My PingPongBoy is about how a gorgeous 17-year-old Korean girl named Lee Ji Won meets cold-hearted pingpong champ, Park Jung Sang. The story starts with a heart-broken Jung Sang instant messaging the girl who dumped him, Shin Hye Min. At least he thinks it’s Hye Min, but it’s really Ji Won, who was using Hye Min’s picture for her AIM photo. When he finds out that she was pretending to be Hye Min he cusses her out. But later they end up at the same school and they get to know each other. Ji Won starts melting Jung Sang’s cold heart and turning him into a gentleman. Eventually through a really complicated love square (involving four people, unlike a love triangle), they end up together. I had thought something called My PingPongBoy would be kind of stupid, but as I got through the story I thought it was really, really good.

It was worth missing dinner to find out if they’d end up together

It was silent while we had read except for when one of us asked, “Are you done with that page?” Two hours later my mom interrupted us, but we were not pleased. “EURHI AND GINA, EAT DINNER!”

“OK MOM! We’ll be down soon!” I shouted back. But we didn’t go immediately. We waited like half an hour and then ran downstairs to find the table cleared. We quickly fixed ourselves a cup of noodles so we could rush to see what happened next in the story. As I read the last word, I thought “Man, I wouldn’t mind slurping Cup Noodles every day as long as I get to read a good love story like My PingPongBoy.”

Gina told me about Soompi.com,a website that has a lot of these stories. Before I left she wrote me a list of 10-15 good ones to read. I felt like I had the world in my hands. Once I got home, I started reading them every day.

My favorite, Fists and Lipsticks, is about a 17-year-old Japanese top fighter guy named Yamazaki Kosuke and his rival, a beautiful 17-year-old top fighter girl named Miyazawa Aya. The two inevitably fall in love, but there are problems. Miyazawa isn’t Miyazawa.
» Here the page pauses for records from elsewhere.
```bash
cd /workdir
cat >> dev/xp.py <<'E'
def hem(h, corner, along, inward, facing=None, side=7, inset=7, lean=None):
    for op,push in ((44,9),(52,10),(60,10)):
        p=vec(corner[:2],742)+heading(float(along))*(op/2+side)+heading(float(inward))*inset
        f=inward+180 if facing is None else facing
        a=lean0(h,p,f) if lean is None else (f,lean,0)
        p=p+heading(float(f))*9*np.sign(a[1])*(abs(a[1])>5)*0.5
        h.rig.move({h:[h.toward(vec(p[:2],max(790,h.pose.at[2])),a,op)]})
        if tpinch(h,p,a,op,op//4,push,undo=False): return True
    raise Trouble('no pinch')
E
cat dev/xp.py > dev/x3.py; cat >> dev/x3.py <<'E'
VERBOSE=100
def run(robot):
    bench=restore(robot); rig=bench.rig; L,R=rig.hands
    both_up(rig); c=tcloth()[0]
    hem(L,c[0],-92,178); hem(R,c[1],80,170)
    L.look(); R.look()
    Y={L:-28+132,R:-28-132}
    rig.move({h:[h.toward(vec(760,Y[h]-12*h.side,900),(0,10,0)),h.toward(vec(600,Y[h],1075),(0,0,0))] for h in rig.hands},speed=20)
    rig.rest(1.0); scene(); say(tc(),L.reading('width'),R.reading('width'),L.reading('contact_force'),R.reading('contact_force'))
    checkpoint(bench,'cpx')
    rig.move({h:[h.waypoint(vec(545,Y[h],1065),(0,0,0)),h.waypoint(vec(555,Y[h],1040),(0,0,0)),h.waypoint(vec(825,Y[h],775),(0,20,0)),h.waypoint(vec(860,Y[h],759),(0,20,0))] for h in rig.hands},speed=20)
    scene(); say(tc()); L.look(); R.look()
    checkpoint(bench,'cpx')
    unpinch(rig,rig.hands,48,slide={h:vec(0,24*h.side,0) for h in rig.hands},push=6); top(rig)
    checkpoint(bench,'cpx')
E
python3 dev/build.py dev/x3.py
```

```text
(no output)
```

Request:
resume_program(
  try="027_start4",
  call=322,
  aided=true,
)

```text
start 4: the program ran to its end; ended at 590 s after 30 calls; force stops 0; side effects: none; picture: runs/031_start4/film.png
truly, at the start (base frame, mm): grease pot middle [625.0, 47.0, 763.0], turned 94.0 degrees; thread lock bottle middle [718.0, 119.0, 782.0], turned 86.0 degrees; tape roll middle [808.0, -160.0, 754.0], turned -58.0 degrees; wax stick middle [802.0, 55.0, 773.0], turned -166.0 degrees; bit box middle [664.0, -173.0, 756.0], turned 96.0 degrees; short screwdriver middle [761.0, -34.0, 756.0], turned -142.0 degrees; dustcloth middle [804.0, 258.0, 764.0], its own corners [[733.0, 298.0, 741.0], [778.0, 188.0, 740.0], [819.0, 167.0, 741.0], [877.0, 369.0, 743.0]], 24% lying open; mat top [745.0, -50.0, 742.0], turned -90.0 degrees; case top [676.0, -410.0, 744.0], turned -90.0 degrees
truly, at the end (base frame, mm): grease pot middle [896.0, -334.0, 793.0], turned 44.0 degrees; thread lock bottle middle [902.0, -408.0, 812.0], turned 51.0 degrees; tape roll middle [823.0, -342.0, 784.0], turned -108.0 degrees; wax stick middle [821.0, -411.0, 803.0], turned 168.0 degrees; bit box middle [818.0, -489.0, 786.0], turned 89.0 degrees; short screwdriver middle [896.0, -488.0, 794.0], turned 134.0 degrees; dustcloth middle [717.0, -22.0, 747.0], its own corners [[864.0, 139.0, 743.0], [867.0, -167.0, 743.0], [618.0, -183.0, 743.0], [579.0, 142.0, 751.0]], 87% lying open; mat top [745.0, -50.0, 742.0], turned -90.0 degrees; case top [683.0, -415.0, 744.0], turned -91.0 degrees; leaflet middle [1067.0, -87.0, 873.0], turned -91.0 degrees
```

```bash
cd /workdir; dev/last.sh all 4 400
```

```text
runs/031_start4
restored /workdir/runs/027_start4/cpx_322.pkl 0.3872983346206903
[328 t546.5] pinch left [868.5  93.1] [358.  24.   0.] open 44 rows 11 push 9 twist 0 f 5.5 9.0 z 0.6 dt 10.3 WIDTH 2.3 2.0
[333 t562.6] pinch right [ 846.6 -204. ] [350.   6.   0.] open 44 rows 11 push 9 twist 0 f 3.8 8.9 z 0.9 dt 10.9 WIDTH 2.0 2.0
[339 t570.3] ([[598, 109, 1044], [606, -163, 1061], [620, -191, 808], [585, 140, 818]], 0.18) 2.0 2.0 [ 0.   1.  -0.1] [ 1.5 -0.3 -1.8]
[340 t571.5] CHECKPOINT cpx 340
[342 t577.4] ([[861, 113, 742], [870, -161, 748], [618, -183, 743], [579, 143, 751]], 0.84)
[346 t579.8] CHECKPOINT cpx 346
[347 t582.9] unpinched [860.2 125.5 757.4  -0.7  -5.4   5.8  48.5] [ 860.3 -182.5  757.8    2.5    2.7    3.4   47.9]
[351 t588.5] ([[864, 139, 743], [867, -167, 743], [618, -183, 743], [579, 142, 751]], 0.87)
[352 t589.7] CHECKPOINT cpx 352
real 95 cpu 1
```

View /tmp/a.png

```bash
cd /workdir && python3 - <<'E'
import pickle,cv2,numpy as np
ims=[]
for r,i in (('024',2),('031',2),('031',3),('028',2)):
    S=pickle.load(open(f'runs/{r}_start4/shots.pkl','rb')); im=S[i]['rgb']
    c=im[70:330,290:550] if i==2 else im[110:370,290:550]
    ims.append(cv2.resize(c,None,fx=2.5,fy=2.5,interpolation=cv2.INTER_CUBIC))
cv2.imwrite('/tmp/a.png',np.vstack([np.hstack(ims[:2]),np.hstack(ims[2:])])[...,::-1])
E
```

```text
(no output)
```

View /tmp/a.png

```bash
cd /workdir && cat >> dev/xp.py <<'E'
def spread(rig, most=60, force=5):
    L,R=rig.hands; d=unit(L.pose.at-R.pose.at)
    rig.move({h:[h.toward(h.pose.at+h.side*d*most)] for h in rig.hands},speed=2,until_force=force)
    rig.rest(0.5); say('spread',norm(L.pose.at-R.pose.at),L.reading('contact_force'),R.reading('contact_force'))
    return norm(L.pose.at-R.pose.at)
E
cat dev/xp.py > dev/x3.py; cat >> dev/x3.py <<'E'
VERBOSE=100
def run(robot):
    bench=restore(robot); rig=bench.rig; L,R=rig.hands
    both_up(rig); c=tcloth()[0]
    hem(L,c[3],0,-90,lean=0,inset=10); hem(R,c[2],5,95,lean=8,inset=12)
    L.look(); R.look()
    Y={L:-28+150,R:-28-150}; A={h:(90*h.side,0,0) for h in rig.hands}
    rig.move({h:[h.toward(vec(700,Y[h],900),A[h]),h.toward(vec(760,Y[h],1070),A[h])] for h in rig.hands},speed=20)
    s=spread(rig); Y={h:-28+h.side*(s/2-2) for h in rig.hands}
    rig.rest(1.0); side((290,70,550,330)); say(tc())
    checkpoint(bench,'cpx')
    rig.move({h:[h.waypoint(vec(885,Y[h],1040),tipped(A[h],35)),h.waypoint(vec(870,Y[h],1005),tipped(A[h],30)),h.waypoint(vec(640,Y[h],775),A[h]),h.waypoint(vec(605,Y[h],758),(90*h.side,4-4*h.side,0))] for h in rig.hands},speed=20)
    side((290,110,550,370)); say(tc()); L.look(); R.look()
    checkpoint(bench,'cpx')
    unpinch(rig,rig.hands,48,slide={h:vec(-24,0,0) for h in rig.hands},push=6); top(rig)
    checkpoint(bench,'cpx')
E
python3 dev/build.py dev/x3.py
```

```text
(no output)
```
She’s actually another girl, Yoshida, who is pretending to be Miyazawa so that the Spectra gang won’t kill the real Miyazawa, who is in a coma. Yoshida even lives with Miyazawa’s blind mother. As Yamazaki tries to protect Yoshida from the Spectra gang, he learns things that expose the secrets of the Spectra gang. Now there’s a sequel, Fists and Lipsticks 2: The Silver Crescent.

I read them in my brother’s room and he eventually got pretty pissed because it was his computer, which we shared before he went to college. I would plead with him to let me read another chapter. We made a deal—I had to fold his laundry and wash the dishes (usually his chores), in exchange for me taking up his computer and his bedroom.

My dad doesn’t really say anything but my mom always says “stop reading it,” “it doesn’t benefit you,” “they don’t use correct grammar” and that “you’re going to start writing like them.” My grandma doesn’t like how I seem to live at the computer.

But I keep reading because some of the writers are really talented and my grades haven’t gone down.

I don’t know why these stories appeal to me so much. Is it the forbidden love that amuses me? Or is it the fearlessness of the characters that intrigues me? I’m not sure. They ditch school. They escape from arranged marriages. The main female character might get kidnapped by her lover’s enemy, but prince charming always saves her one way or another. Their lives are so exciting unlike my dull life. I go to school. I come home. I practice flute for an hour. I do homework.

But as soon as I’m done, I rush to my brother’s computer and slip into another world as I read another Internet love story.